CHARLOTTESVILLE, Va. (CN) — A man who says he was pepper-sprayed, doused with urine and beaten with canes during the deadly white supremacist rally in Charlottesville, Virginia, has sued the city and state police chiefs, claiming their officers purposefully stood down during the violence.
Robert Sanchez Turner, 33, brought the federal complaint on Aug. 31 against Charlottesville, its Police Chief Al Thomas Jr., and State Police Superintendent Col. W. Steven Flaherty.
Turner claims Thomas’s denial of a stand-down order “rings hollow in front of hundreds of witnesses and victims.”
“In fact, a confidential memo dated Thursday, August 24 to city manager Maurice Jones … demanded an explanation for the ‘apparent unwillingness of officers to directly intervene during overt assaults captured in many videos,” the complaint states.
This failure to step in is “even more outrageous” Turner says, as just three days before the violence, the Department of Homeland Security issued a warning to the Charlottesville Police Department.
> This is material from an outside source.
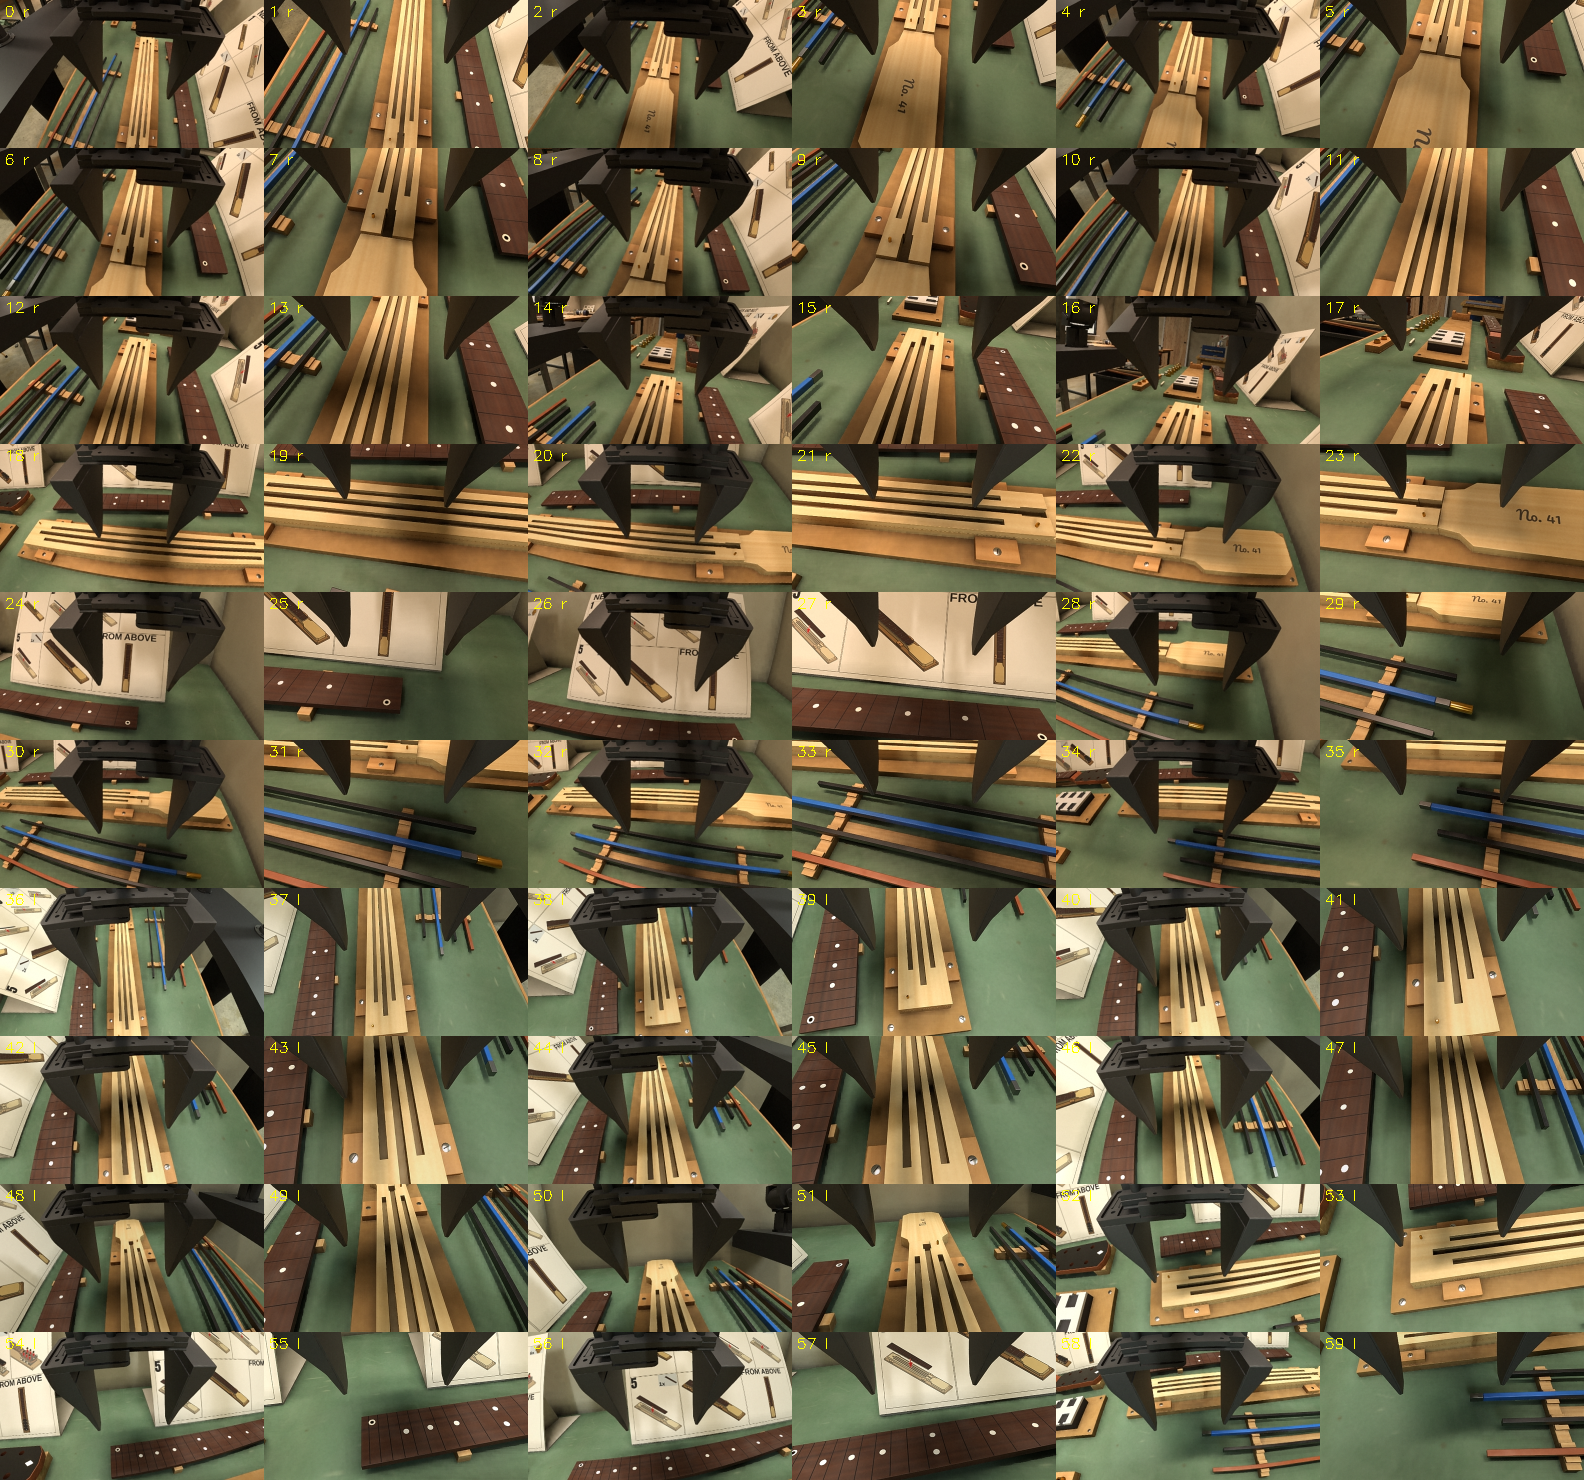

In the warning, the DHS said that a gathering of white supremacists would most likely spark a violent clash between Nazi sympathizers and counterprotesters.
“Anarchist extremists and white supremacist extremists online are calling on supporters to be prepared for or to instigate violence at the 12 August rally,” the DHS assessment warned. News of the assessment was first reported by Politico on Aug. 29.
Turner claims police stood 10 feet from him as he was assaulted and “did absolutely nothing to stop the assault or anything to apprehend [his] known assailants.”
The City initially revoked the permit for the Unite the Right rally. Jason Kessler, a white supremacist organizer, conferred with the city and its police in the days before the deadly event. Police reportedly told Kessler they would be at Emancipation Park with barriers and a heavy police force.
But that changed in short order, Turner says. He claims police “affirmatively told Kessler that they would no longer be honoring their word and protecting the counterprotesters and the rally goers from violent conflict.”
With legal representation from the American Civil Liberties Union, Kessler sued the city and won and the permit was reinstated.
The alleged stand-down order from Thomas was spurred by the police chief’s dissatisfaction with the turn of events and a “need to prove that he was right all along,” the complaint states.
“In a deranged twist of logic, Chief Thomas, together with Colonel Flaherty issued a ‘stand down’ order for all police officers under their command to refrain from intervening, confronting, or offering any help when faced with violent hate crimes unfolding before their eyes,” Turner says in the 32-page lawsuit.
By standing down, officers effectively “unleashed hell on peaceful protesters and minorities expecting the police to do their jobs and protect them. Instead, the police followed orders from Chief Thomas and Colonel Flaherty,” according to the complaint.
Turner has no beef with the frontline officers, calling them “heroes” in the complaint.
“Heroes of this magnitude would not have stood down without being told to do so, in whatever manner that order was communicated,” he says.
Thirty-five people were injured in the Aug. 12 violence. Heather Heyer, a 31 year old paralegal, was killed by a man who drove his car through a packed square of protestors.
Alex Fields Jr., of Ohio, has been charged with second-degree murder.
Abundant video footage of the violence and testimony from hundreds of people show that “law enforcement did absolutely nothing in the face of gross, unconstitutional violence” Turner says in the complaint.
The city is still reeling more than two weeks later. Last Wednesday, Aug. 30, Mayor Mike Signer issued a statement apologizing for criticizing the police chief on Facebook in the days after the violence at Emancipation Park.
“Despite repeated requests, I was not allowed into the city’s command center [run by city staff] and was instead asked to be in the emergency operations center [where fire, rescue and other stakeholders] were monitoring,” Signer first posted online.
But a closed-door session on Aug. 30 between Singer, Thomas and City Manager Maurice Jones showed a chastened mayor, regretting that he confused operational boundaries.
“In the deeply troubling and traumatizing recent weeks, I have taken several actions as Mayor and made several communications that have been inconsistent with the collaboration required by our system of governance and that overstepped the bounds of my role as Mayor, for which I apologize to my colleagues and the people of Charlottesville,” Singer said. “These actions included an ill-advised Facebook post that impugned the reputations of [Jones and Thomas] for which I sincerely apologize.”
Turner seeks punitive damages for deliberate indifference, failure to intervene, denial of due process, supervisory liability and state-created danger.
He is represented by Jessica Sherman-Stoltz with Nexus Caridades Attorneys of Verona, Virginia.
The City of Charlottesville and its Police Department did not respond to requests for comment.